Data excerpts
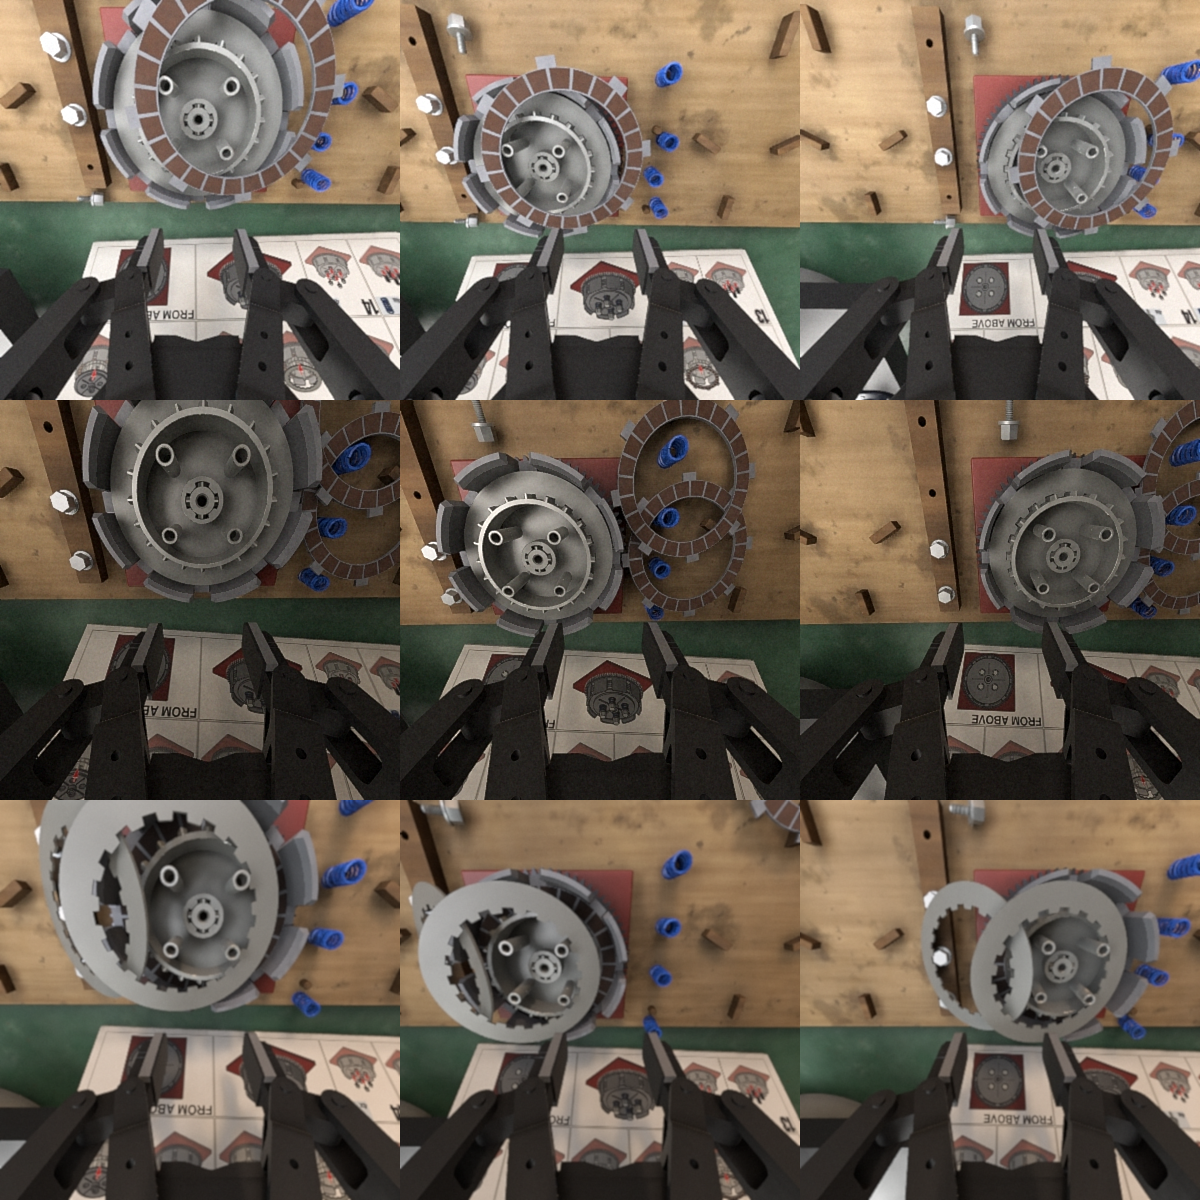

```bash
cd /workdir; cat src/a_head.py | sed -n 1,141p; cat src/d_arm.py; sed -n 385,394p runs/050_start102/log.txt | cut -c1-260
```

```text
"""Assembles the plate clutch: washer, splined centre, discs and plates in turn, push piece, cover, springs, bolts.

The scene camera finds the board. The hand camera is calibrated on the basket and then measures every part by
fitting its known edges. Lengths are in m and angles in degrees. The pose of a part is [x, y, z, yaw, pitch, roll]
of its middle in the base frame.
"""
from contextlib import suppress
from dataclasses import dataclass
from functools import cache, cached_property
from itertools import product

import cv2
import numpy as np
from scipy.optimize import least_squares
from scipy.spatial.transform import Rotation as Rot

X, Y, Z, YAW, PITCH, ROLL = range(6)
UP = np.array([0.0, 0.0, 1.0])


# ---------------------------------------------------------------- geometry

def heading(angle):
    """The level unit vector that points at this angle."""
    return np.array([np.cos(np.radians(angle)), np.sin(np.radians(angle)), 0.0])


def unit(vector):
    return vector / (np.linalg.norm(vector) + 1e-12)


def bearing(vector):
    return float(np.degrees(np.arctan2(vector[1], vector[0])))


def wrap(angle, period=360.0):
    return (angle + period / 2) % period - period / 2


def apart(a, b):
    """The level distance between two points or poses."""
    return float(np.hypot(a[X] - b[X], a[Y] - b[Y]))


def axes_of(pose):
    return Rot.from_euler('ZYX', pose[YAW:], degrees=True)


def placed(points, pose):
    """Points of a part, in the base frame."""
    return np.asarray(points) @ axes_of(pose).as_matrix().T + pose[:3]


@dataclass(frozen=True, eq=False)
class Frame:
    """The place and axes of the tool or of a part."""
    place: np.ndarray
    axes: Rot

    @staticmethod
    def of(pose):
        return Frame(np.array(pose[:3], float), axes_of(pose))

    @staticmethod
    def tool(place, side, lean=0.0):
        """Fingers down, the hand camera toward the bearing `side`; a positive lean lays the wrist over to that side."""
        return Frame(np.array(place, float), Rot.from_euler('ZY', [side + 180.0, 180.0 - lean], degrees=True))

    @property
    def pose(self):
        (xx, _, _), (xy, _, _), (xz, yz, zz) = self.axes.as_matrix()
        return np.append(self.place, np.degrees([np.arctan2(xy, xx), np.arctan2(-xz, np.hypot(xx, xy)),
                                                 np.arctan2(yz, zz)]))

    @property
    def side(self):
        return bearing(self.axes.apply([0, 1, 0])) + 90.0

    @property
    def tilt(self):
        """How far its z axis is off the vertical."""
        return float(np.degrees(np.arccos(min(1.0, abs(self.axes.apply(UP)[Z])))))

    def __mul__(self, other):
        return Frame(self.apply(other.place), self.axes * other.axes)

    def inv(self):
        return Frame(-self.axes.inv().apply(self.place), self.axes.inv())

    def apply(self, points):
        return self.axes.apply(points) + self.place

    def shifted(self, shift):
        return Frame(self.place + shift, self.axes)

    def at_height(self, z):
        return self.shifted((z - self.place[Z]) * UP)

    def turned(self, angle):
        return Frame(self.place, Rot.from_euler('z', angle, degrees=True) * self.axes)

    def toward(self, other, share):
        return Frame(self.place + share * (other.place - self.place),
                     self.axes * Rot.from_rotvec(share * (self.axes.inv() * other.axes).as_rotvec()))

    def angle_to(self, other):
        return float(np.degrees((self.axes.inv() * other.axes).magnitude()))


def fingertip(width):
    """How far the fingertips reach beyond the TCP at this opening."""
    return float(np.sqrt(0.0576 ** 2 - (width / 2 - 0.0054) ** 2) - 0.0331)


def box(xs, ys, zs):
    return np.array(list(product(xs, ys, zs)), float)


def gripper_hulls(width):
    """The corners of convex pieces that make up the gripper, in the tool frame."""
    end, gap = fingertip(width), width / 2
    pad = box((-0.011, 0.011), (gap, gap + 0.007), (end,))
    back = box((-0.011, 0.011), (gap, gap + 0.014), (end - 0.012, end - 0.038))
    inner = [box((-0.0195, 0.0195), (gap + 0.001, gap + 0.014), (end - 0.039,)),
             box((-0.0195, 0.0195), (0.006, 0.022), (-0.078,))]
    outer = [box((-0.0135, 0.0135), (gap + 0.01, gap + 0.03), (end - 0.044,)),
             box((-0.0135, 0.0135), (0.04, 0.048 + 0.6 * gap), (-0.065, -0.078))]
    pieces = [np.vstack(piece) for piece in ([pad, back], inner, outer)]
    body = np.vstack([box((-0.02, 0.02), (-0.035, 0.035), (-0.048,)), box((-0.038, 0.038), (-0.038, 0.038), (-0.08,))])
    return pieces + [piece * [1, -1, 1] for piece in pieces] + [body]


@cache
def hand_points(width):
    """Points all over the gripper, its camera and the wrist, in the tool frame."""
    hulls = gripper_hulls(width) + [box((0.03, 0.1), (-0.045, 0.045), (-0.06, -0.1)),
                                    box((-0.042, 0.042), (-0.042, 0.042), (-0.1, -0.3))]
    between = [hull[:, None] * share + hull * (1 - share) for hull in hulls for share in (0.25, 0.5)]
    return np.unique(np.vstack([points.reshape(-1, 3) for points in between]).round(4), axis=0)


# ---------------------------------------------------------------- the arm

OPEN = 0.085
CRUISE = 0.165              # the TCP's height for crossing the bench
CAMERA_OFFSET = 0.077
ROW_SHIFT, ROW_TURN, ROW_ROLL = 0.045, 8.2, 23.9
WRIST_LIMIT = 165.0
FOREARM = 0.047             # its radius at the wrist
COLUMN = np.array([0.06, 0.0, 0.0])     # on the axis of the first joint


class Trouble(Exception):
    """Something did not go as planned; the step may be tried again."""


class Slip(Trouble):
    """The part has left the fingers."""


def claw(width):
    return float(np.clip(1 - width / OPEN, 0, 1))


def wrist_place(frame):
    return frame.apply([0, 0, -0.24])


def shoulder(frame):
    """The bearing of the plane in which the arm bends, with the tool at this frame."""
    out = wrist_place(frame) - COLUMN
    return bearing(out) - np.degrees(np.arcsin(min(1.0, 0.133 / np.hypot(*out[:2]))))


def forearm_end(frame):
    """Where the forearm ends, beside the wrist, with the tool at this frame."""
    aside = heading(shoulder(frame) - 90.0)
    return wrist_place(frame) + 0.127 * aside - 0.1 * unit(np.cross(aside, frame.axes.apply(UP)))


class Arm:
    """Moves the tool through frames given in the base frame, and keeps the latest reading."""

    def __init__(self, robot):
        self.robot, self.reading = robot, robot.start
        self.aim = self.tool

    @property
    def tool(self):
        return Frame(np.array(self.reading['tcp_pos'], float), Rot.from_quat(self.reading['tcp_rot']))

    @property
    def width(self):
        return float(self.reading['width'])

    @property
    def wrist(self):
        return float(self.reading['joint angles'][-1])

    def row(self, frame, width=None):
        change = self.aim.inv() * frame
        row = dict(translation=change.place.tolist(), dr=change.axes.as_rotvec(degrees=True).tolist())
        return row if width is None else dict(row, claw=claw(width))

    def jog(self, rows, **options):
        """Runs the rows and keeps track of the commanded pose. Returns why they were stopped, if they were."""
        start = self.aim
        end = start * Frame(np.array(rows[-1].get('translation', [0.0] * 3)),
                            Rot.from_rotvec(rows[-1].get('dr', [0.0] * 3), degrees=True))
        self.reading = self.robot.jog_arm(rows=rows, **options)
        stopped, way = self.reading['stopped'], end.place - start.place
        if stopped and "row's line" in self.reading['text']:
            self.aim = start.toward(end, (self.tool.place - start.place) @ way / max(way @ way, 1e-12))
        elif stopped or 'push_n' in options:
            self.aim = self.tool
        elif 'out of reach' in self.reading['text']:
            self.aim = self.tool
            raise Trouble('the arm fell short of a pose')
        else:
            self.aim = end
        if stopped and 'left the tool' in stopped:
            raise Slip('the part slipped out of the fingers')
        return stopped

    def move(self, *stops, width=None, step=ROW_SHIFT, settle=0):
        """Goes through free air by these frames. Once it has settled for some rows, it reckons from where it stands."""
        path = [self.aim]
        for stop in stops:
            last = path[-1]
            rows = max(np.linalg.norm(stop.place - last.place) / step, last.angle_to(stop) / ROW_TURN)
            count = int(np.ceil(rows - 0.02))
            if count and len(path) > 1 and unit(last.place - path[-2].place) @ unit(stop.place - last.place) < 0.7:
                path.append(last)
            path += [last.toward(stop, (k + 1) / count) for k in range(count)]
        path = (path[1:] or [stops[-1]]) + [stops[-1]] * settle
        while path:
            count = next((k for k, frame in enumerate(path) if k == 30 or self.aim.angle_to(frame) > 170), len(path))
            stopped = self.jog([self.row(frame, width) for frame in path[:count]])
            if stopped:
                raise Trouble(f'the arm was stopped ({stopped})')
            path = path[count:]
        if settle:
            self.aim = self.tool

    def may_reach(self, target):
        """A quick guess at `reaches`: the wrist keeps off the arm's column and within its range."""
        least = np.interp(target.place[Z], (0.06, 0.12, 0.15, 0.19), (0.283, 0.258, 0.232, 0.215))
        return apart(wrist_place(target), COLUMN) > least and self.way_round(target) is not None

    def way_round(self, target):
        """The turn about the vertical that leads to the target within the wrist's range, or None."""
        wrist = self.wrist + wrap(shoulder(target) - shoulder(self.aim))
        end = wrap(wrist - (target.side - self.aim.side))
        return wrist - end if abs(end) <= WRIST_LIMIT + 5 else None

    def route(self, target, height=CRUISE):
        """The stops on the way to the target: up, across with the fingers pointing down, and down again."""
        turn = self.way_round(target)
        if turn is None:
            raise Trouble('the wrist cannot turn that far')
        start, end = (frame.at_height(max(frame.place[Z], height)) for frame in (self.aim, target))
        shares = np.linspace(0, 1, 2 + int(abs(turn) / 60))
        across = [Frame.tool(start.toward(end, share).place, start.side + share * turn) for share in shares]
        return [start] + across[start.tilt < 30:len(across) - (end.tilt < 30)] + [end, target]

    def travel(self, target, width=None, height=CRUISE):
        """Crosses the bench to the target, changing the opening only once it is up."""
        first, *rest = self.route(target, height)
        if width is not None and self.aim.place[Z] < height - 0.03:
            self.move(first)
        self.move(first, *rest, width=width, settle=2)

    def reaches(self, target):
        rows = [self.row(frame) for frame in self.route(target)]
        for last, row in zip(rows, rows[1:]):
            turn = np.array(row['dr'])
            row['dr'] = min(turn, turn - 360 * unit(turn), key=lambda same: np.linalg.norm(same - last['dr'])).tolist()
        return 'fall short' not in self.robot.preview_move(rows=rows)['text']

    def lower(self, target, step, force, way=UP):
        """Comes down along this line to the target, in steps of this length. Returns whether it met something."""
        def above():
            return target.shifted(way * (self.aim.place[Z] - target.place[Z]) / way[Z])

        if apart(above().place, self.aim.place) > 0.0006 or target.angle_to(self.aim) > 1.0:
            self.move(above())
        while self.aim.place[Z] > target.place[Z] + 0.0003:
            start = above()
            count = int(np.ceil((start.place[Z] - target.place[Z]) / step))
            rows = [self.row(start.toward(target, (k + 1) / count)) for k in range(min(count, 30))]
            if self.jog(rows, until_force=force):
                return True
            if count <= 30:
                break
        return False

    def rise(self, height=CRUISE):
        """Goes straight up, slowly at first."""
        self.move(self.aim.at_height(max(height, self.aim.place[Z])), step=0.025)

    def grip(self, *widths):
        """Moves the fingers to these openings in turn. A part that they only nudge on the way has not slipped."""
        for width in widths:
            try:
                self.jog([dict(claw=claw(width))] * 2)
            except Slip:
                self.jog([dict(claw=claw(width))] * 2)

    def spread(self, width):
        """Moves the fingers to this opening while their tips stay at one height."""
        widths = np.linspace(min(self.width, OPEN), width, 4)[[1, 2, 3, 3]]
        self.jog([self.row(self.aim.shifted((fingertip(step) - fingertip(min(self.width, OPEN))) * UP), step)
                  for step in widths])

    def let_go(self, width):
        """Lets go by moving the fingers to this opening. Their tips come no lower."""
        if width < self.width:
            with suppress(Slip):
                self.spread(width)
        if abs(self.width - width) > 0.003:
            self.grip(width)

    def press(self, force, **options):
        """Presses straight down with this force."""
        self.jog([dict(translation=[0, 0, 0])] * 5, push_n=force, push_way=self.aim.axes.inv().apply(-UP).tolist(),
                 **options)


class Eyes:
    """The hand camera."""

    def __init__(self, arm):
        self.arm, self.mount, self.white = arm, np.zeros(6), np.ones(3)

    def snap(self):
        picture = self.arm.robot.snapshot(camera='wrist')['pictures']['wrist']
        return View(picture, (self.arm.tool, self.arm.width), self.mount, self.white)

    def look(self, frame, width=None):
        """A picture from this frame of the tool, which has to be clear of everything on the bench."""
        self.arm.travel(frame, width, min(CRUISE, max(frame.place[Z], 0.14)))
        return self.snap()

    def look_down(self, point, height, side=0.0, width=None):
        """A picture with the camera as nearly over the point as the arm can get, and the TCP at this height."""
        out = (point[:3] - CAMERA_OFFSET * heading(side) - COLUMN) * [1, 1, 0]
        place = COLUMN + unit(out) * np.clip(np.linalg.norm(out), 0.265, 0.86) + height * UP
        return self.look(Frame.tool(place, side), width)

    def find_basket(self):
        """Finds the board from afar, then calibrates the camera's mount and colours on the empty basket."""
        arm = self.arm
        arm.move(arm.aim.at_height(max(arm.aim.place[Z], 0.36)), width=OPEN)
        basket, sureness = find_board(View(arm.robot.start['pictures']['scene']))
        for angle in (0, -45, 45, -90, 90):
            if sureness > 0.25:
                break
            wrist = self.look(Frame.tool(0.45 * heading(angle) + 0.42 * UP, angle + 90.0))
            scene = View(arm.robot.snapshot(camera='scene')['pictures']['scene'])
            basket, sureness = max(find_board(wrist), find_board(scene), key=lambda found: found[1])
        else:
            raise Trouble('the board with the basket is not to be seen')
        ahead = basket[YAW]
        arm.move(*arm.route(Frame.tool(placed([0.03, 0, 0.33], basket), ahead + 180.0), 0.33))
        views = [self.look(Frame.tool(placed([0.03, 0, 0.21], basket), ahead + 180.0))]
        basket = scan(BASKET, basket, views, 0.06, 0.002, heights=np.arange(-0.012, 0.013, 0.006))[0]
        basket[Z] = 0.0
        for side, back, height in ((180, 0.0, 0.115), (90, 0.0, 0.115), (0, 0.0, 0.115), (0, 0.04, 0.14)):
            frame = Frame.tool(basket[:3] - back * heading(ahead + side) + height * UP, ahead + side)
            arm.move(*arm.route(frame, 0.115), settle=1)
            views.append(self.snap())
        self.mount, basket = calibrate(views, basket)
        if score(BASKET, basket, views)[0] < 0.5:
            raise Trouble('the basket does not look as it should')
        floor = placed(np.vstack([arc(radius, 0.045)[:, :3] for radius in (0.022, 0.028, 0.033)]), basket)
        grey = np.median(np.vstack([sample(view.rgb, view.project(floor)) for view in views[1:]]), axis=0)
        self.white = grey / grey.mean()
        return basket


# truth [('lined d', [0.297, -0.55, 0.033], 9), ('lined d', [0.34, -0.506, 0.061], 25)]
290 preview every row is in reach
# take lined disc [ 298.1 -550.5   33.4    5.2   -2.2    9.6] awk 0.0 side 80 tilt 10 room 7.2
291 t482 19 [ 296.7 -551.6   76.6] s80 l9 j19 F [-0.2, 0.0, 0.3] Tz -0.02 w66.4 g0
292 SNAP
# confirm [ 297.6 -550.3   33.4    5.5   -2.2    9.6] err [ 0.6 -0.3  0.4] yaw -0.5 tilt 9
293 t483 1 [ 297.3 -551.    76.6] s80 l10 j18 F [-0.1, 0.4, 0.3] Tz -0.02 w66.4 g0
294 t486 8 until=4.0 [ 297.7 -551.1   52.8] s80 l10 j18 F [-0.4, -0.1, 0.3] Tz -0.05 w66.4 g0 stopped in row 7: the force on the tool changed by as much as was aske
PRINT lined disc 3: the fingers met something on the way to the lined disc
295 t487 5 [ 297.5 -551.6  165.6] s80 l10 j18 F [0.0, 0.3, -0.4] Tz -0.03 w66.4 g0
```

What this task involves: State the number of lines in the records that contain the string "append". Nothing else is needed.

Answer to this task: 3